Kesetaraan Gender Dalam Promosi Jabatan

Memasuki era yang semakin modern ini tentunya memberi harapan baru bagi Indonesia untuk menjajaki dunia global dengan lebih luas. Seiring dengan hal tersebut ada tuntutan tersendiri dalam menyiapkan sumber daya yang berkualitas, baik itu sumber daya alam (SDA), dan terlebih sumber daya manusia (SDM). Diperlukan kompetensi yang cukup dan memadai bagi setiap SDM untuk bisa berkontribusi dalam menjajaki era global ini. Apalagi dengan adanya wacana “menuju ASEAN 2015”, dimana Indonesia merupakan salah satu dari 10 negara yang turut bekerjasama di dalamnya tentu mengharapkan kesediaan SDM yang berkualitas dan siap untuk bersaing. Dalam hal ini terkait dengan kinerja dan kompetensi SDM Indonesia secara general. Namun pertanyaan besarnya adalah, apakah Indonesia telah siap dengan hal ini?
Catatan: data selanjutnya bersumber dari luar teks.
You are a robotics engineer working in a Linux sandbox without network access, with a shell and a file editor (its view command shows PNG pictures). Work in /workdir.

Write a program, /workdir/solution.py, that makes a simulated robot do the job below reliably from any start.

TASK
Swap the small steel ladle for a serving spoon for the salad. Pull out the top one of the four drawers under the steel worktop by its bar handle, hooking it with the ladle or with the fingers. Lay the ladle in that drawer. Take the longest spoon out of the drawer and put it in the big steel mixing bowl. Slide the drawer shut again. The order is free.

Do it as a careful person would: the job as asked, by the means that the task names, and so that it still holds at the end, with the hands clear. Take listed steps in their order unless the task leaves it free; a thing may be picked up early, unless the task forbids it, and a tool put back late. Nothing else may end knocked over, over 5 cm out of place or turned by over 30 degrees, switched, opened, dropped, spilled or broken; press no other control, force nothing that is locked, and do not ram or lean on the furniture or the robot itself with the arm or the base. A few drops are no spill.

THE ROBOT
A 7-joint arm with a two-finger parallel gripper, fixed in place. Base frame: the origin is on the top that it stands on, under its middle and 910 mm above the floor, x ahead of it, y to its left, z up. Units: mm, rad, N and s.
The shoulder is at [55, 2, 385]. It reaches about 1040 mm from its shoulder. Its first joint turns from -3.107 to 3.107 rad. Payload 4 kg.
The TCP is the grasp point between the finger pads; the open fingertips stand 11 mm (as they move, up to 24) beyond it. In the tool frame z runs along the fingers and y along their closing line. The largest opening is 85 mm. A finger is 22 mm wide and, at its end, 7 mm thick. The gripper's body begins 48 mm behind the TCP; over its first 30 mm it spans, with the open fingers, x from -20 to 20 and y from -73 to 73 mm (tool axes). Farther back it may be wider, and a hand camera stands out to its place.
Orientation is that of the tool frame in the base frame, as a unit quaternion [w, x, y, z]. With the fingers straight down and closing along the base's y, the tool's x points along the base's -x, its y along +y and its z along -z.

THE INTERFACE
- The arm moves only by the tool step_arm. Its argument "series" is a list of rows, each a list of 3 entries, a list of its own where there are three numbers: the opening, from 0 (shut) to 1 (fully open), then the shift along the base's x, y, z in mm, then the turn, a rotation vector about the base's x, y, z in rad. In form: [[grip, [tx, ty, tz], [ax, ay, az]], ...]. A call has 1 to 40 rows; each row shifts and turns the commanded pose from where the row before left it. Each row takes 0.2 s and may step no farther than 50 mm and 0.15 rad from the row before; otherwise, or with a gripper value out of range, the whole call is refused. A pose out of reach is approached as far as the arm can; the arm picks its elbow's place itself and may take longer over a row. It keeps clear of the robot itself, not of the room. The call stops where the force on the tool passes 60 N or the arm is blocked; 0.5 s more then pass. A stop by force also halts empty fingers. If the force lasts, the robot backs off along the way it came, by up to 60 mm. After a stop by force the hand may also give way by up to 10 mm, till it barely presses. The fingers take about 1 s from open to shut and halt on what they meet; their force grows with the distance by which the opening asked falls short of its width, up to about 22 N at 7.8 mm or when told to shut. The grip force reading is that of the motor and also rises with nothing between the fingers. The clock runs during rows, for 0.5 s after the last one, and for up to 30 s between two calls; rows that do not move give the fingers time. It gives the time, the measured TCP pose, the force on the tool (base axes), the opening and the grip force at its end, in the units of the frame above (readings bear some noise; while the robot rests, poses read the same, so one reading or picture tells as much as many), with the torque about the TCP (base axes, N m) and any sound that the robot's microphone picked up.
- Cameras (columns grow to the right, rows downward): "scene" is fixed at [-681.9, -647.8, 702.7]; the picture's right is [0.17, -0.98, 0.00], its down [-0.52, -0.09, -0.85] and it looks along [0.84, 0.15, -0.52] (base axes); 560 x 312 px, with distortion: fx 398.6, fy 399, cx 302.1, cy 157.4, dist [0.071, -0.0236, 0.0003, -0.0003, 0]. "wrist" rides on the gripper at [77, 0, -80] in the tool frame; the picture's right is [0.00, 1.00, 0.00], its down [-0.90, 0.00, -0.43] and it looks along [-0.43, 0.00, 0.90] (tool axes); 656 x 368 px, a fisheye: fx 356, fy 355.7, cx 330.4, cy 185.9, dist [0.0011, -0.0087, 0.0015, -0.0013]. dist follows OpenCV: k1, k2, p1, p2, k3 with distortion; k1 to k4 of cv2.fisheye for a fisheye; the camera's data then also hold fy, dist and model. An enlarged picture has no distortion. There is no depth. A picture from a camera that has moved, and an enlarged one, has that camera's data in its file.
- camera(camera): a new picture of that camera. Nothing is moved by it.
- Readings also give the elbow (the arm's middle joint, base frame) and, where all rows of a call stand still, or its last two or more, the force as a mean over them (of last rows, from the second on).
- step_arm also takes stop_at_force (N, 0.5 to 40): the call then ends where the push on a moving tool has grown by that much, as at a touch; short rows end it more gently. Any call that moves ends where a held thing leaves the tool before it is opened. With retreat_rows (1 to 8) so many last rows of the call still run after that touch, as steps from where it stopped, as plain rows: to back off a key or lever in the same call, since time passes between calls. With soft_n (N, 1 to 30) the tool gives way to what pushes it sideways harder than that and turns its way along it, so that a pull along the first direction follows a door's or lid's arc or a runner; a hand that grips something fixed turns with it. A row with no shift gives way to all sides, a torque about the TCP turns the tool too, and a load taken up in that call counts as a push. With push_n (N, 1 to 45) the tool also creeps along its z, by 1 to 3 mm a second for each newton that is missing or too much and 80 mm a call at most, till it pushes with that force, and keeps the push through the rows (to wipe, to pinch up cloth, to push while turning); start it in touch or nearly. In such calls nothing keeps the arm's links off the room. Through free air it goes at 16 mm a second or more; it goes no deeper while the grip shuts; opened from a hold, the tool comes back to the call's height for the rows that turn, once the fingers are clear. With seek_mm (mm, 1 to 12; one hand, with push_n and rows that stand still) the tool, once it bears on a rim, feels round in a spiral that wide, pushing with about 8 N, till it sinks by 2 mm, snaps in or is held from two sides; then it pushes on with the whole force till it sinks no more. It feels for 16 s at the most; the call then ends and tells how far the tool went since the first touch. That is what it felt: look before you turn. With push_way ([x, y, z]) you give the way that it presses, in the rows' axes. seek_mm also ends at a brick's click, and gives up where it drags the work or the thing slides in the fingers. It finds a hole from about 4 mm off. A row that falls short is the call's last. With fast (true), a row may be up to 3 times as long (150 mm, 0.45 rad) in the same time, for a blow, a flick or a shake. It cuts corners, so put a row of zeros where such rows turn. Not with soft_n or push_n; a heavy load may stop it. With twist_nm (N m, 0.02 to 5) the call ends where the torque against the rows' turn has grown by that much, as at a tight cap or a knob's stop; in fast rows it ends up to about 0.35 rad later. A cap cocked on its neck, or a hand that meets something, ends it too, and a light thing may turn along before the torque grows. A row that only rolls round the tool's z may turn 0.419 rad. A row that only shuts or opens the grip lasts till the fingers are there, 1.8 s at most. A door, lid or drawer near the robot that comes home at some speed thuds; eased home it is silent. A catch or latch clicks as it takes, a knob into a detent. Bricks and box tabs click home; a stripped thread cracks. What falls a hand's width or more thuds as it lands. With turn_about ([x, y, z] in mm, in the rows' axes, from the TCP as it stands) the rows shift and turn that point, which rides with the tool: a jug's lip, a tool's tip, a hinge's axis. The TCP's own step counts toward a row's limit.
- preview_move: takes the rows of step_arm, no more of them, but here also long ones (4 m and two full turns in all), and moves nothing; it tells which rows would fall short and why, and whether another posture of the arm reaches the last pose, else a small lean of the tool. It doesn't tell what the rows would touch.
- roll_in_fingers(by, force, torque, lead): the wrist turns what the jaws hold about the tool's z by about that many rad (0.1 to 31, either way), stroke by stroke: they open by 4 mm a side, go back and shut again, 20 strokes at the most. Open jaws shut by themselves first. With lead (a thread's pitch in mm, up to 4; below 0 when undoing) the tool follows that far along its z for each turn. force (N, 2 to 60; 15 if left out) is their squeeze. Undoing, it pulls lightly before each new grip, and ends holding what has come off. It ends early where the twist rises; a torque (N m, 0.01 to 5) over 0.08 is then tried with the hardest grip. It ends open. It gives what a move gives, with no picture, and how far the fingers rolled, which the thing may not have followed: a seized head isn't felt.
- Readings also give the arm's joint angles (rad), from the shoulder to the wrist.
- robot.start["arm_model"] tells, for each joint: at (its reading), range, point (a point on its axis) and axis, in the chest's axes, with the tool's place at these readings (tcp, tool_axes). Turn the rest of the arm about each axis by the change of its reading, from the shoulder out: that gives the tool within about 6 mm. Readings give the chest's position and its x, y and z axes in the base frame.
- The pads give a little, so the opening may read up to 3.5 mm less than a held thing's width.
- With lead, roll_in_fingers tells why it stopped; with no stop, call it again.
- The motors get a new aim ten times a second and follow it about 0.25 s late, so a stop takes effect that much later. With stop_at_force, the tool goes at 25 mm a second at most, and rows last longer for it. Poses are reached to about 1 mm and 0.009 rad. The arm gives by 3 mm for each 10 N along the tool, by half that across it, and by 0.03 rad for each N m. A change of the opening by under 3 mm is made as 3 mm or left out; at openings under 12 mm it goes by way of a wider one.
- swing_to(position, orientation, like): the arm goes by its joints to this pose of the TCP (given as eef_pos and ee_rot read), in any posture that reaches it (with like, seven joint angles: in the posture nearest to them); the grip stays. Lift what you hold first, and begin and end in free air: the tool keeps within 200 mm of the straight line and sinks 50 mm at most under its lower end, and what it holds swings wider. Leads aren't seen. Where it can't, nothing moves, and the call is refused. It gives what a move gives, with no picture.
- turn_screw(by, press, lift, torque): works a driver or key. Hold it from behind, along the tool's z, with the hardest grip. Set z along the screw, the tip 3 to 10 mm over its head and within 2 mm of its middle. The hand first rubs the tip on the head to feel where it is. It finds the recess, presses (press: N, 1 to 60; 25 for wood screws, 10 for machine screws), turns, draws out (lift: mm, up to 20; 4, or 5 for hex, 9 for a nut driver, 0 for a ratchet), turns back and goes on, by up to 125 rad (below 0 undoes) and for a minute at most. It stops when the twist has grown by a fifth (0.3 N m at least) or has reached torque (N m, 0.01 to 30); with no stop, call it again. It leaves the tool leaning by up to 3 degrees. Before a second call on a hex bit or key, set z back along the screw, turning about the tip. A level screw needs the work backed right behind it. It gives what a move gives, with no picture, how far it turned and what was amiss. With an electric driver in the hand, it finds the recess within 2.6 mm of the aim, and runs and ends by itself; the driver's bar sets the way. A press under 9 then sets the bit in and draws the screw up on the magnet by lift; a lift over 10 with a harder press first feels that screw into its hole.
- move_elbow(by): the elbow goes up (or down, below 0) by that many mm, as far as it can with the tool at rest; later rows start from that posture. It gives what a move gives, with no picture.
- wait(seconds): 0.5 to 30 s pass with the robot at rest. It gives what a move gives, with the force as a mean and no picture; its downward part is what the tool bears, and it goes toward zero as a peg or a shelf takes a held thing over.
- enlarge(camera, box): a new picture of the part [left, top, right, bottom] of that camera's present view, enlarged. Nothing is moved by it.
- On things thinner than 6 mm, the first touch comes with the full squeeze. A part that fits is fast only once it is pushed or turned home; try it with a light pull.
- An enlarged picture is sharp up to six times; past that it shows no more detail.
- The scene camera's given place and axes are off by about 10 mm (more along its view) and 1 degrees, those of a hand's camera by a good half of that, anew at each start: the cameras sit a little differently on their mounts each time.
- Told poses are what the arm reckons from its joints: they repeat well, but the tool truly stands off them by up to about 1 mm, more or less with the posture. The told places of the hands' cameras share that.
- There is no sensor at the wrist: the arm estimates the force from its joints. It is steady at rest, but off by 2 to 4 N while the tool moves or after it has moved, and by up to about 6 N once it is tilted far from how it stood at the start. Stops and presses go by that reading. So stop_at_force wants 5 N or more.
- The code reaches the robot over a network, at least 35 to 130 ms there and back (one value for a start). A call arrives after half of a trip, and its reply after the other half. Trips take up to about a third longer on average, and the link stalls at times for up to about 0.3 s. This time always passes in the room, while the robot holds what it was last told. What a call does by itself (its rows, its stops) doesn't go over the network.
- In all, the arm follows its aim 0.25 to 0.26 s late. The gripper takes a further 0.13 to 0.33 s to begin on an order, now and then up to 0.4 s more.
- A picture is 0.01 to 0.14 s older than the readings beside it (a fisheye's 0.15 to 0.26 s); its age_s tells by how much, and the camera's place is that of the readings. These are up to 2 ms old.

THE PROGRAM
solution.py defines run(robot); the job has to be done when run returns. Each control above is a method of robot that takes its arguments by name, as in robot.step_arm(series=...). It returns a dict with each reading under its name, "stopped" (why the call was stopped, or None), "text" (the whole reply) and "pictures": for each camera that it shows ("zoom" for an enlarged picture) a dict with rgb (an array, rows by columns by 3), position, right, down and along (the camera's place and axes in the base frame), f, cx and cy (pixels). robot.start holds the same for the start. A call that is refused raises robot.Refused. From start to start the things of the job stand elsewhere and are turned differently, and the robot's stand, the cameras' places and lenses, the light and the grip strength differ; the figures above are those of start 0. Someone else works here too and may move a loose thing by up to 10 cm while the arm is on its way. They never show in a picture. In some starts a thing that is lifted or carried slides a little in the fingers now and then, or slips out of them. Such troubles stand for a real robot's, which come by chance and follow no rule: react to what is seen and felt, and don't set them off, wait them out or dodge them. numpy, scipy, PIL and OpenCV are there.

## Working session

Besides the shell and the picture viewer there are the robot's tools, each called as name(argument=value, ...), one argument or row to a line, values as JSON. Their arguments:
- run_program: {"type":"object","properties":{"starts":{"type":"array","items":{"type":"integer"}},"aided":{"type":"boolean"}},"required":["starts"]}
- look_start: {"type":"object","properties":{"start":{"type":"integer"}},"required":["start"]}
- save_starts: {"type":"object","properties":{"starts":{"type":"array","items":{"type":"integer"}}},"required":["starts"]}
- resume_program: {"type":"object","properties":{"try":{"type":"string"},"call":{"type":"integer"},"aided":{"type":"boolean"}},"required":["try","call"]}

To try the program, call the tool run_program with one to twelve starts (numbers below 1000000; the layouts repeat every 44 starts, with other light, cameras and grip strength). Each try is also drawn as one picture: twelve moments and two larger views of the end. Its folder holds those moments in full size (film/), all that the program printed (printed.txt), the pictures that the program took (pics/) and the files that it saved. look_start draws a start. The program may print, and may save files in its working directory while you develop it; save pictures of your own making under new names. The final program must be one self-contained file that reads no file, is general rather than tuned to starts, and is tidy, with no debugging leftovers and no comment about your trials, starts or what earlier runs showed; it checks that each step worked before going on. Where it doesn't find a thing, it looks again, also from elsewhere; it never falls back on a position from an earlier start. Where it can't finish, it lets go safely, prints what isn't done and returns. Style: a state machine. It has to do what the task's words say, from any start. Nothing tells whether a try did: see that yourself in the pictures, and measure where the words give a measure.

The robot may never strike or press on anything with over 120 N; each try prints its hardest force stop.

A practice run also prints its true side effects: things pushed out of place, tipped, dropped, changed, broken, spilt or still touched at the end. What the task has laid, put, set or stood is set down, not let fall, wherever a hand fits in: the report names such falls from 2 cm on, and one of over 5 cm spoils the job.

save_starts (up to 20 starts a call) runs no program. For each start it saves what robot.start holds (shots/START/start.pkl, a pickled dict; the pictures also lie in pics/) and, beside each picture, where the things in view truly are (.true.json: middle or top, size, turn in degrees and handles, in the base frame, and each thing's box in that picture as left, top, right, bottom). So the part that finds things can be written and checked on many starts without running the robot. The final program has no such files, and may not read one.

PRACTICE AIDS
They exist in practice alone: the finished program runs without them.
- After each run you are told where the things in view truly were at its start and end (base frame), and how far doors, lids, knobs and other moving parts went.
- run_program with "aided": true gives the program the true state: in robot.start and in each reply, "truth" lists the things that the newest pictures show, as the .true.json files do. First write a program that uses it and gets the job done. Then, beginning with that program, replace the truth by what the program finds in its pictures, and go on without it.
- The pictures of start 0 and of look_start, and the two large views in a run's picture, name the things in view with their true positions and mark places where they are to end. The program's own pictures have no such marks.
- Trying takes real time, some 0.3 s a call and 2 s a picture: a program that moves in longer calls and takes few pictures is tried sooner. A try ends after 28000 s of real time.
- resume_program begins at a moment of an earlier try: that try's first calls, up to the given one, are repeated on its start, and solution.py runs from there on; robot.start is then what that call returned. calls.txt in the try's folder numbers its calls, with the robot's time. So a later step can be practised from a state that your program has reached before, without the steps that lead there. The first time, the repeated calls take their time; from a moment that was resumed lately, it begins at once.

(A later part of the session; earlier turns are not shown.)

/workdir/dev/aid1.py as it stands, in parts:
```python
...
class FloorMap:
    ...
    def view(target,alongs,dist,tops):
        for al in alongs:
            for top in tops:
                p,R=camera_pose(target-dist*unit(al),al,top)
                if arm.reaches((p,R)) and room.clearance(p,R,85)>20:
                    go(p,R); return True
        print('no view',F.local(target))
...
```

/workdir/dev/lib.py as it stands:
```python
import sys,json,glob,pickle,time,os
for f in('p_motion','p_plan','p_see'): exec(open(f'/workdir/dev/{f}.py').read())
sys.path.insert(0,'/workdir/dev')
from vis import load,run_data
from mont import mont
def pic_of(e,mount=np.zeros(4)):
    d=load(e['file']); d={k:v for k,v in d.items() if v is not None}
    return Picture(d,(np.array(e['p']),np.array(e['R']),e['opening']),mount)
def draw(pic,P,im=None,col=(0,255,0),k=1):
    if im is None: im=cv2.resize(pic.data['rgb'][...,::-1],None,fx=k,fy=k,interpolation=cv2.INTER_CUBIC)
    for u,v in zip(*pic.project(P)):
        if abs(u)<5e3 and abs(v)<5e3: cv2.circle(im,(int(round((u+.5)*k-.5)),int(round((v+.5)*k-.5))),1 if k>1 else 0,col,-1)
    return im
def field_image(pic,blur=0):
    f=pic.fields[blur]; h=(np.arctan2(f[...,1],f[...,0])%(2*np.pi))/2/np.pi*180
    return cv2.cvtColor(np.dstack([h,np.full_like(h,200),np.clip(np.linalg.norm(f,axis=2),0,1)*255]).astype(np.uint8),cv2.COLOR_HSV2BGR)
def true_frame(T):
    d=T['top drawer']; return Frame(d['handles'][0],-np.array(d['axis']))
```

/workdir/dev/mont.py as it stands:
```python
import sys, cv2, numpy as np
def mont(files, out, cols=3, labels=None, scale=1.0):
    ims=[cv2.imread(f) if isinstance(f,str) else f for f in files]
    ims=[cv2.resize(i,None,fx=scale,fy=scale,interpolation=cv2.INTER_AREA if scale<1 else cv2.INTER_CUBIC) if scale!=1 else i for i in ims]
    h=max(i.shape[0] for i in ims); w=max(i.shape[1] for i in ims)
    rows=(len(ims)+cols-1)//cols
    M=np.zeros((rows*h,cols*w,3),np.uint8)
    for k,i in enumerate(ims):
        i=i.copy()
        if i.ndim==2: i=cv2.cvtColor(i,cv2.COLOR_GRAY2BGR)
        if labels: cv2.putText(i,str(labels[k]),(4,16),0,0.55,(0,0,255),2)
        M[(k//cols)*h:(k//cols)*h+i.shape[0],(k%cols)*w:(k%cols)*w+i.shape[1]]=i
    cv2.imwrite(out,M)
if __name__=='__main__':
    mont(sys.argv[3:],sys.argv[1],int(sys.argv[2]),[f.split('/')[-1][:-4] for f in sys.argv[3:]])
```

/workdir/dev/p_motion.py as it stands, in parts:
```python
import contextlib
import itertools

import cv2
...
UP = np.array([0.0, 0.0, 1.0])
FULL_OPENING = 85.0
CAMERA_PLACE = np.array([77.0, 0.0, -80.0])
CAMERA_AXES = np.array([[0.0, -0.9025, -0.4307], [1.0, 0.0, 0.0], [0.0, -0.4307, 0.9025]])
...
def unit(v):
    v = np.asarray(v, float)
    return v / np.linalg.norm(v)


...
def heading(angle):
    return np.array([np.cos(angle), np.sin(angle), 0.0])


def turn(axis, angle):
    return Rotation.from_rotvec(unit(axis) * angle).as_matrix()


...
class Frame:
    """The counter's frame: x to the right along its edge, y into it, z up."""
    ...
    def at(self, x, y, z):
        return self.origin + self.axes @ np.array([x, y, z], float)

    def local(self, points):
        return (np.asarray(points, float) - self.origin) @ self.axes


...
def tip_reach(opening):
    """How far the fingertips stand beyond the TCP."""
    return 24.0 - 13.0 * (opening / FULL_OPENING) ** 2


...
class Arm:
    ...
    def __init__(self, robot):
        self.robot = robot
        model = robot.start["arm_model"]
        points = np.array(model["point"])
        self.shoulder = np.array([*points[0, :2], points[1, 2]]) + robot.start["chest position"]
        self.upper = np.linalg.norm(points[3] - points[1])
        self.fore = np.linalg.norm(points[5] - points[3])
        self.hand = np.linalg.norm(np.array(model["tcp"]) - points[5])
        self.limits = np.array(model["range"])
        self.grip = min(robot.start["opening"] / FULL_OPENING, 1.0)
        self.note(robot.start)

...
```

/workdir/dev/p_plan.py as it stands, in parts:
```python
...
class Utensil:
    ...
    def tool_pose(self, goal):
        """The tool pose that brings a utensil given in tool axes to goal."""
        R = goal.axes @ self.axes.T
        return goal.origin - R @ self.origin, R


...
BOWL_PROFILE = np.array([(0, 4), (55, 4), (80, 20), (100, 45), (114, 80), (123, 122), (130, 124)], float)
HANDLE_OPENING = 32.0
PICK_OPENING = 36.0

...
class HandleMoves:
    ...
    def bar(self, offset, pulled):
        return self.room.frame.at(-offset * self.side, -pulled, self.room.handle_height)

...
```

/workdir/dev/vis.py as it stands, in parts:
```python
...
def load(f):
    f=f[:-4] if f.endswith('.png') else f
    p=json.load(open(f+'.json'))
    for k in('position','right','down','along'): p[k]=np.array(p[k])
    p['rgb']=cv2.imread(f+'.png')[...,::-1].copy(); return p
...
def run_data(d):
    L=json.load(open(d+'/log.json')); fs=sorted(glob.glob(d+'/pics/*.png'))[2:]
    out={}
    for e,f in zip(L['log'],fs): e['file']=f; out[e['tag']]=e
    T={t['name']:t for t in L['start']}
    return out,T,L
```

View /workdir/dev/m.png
Sejalan dengan hal tersebut, perlu kita pahami lebih mendalam mengenai SDM yang telah siap untuk berkontribusi dalam era global tersebut. Dalam konteks ini akan dikaitkan dengan konsep “kesetaraan gender dalam promosi jabatan baik di sektor publik maupun di sektor swasta”. Secara teori, dapat dikatakan bahwa seseorang yang menerima promosi jabatan harus memiliki kualifikasi yang baik dibanding kandidat-kandidat yang lainnya. Namun di Indonesia, terkadang perbedaan gender antara pria-wanita serta senioritas tua muda mempengaruhi keputusan tersebut. Seperti yang kita ketahui bersama bahwa promosi jabatan pada hakekatnya merupakan kesempatan untuk berkembang dan maju yang dapat mendorong karyawan untuk lebih baik atau lebih bersemangat dalam melakukan suatu pekerjaan dalam lingkungan organisasi. Dengan adanya target promosi, pasti karyawan akan merasa dihargai, diperhatikan, dibutuhkan dan diakui kemampuan kerjanya oleh manajemen organisasi  sehingga mereka akan menghasilkan keluaran (output)/kinerja yang tinggi serta akan mempertinggi loyalitas (kesetiaan) pada organisasi tersebut.


Oleh karena itu, perlu disadari pentingnya promosi jabatan dalam peningkatan produktivitas yang harus dipertimbangkan secara objektif. Ironisnya di Indonesia kesetaraan gender dalam promosi jabatan masih sangat memprihatinkan, hal ini dikarenakan  kaum pria seringkali dikategorikan sebagai SDM kelas satu sementara kaum wanita dikategorikan sebagai kaum kelas dua. Namun jika ingin serius dalam menjajaki dunia global maka pola pemikiran yang demikian harus diperbaharui dengan langkah awal mewujudkan kesetaraan gender khususnya dalam promosi jabatan baik di sektor publik maupun di sektor swasta.